Vinyl Record

Matt Berninger - Serpentine Prison

Matt Berninger - Serpentine Prison album cover

Matt Berninger - Serpentine Prison on LP vinyl. A 2020 record available from Kilmorna Collection in Listowel, Ireland.

LP ยท 2020

Available from Kilmorna Collection in Listowel.

Buyer notes: 2020 LP, currently available from the Kilmorna Collection vinyl shelf. Pay for pickup in Listowel or ship within Ireland for EUR 5.50.

Serpentine Prison is Matt Berninger's 2020 solo debut, made with Booker T. Jones producing and released into a year when intimate records felt unusually charged by circumstance. Known primarily as the singer and lyric center of The National, Berninger used the album to step sideways rather than reinvent himself. His baritone remains the anchor, but the arrangements are looser, warmer, and more classic in temperament, drawing on soul, country-rock, piano balladry, and softly brushed studio playing. The songs circle memory, attachment, anxiety, and the strange comedy of trying to explain oneself to other people. What distinguishes the record is its restraint: instead of building toward the huge emotional releases that often define The National, it lets small details linger. In 2020 context, that lower volume became part of its identity, making the album feel like a late-night conversation with the big-room lights turned off.

It matters because Serpentine Prison established Berninger as a solo artist without severing him from the writing voice that made The National matter. Booker T. Jones' production gives the record a seasoned warmth, allowing the songs to breathe in a more relaxed American studio tradition.

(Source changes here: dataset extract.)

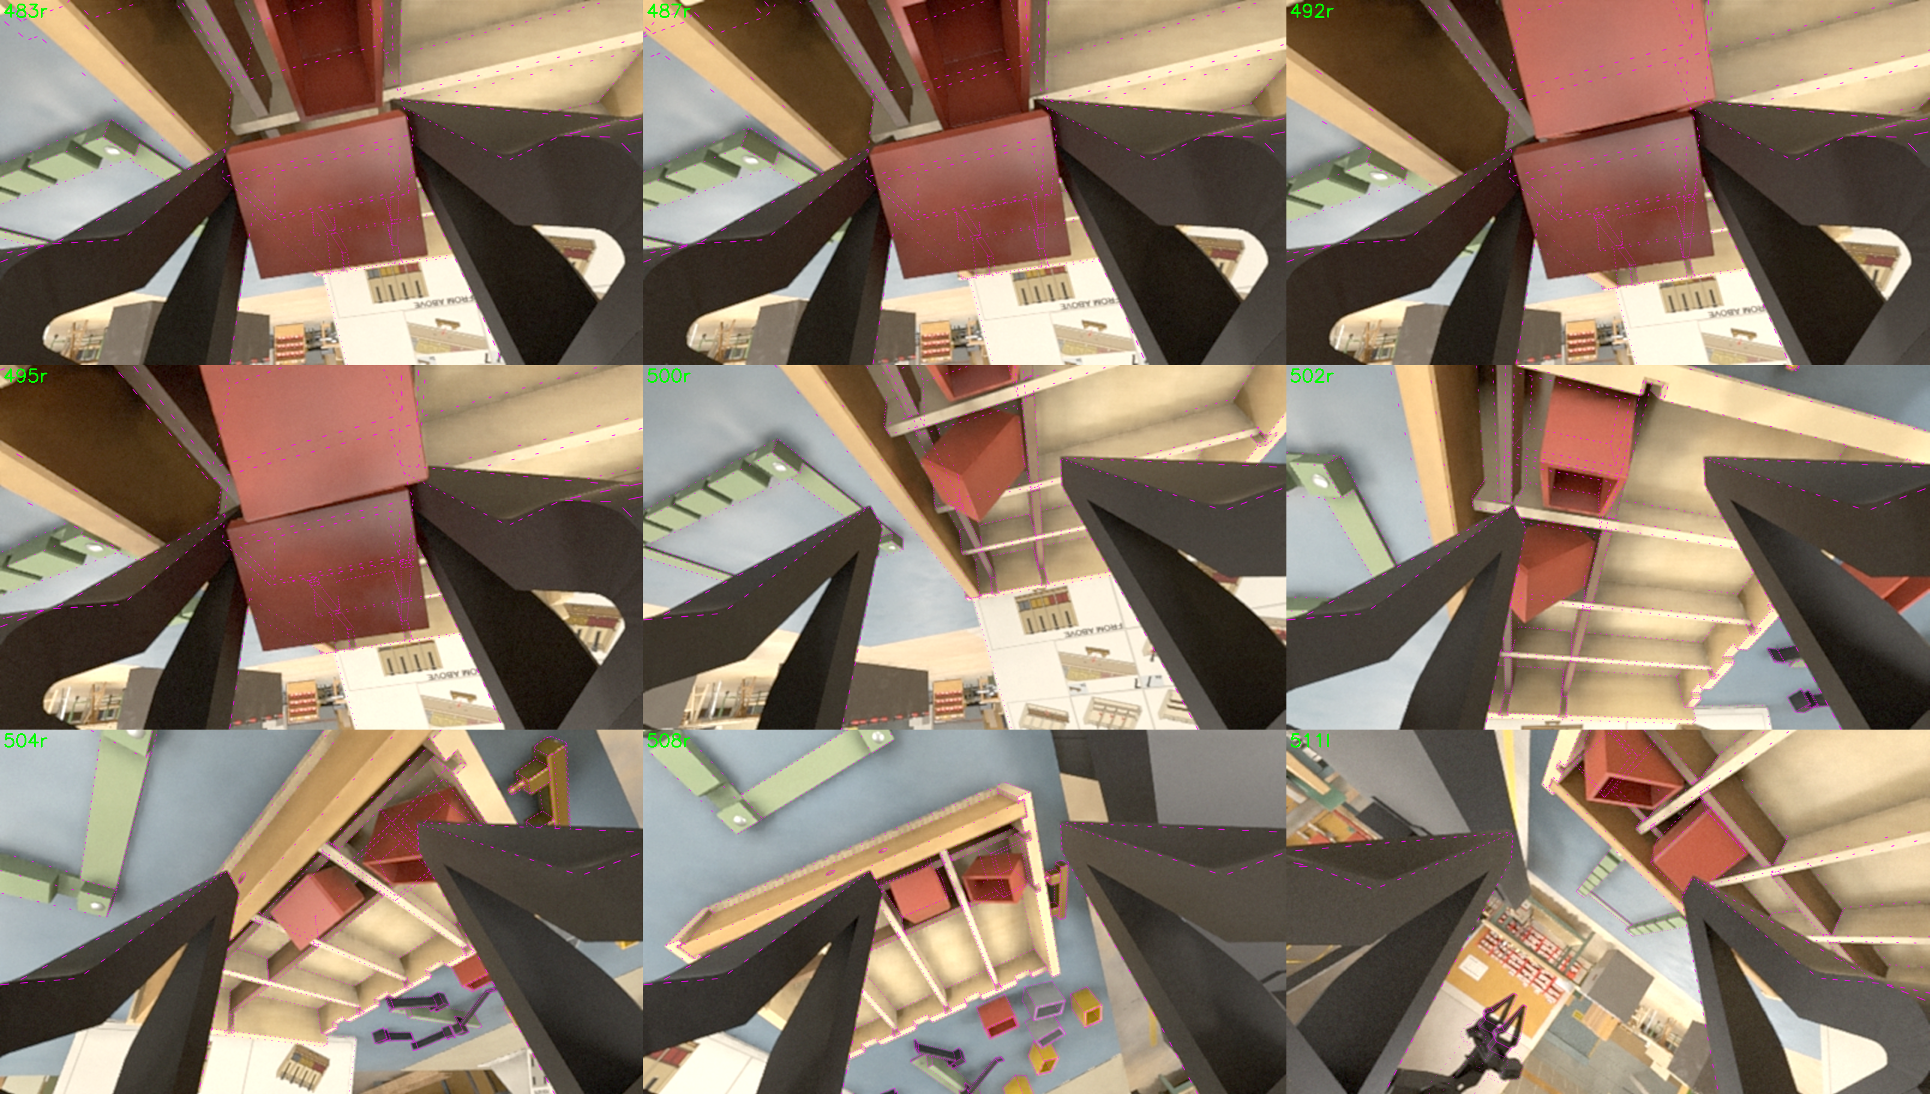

For a vinyl shelf, this is the natural starting point for Berninger outside The National. It is especially appealing for listeners who want the lyrical melancholy and dry wit in a quieter setting, with arrangements that reward close listening rather than dramatic impact.

Warm, restrained singer-songwriter rock with baritone vocals, brushed drums, piano, organ, gentle guitars, soul-country undertones, and conversational melancholy.

Recommended for: The National fans who want Berninger in a quieter frame; Listeners drawn to literary indie rock with classic studio warmth; Collectors pairing 2020 solo albums with their parent-band catalogues.

Who produced Serpentine Prison? Booker T. Jones produced the album, bringing a warm, classic studio sensibility to Berninger's solo debut. Is this very different from The National? It shares Berninger's voice and lyrical tone, but the arrangements are generally looser, quieter, and less dramatic than The National's big ensemble sound. Why is the 2020 context important? Its intimate scale and reflective mood landed during a year when small, inward-looking records carried a particular emotional weight.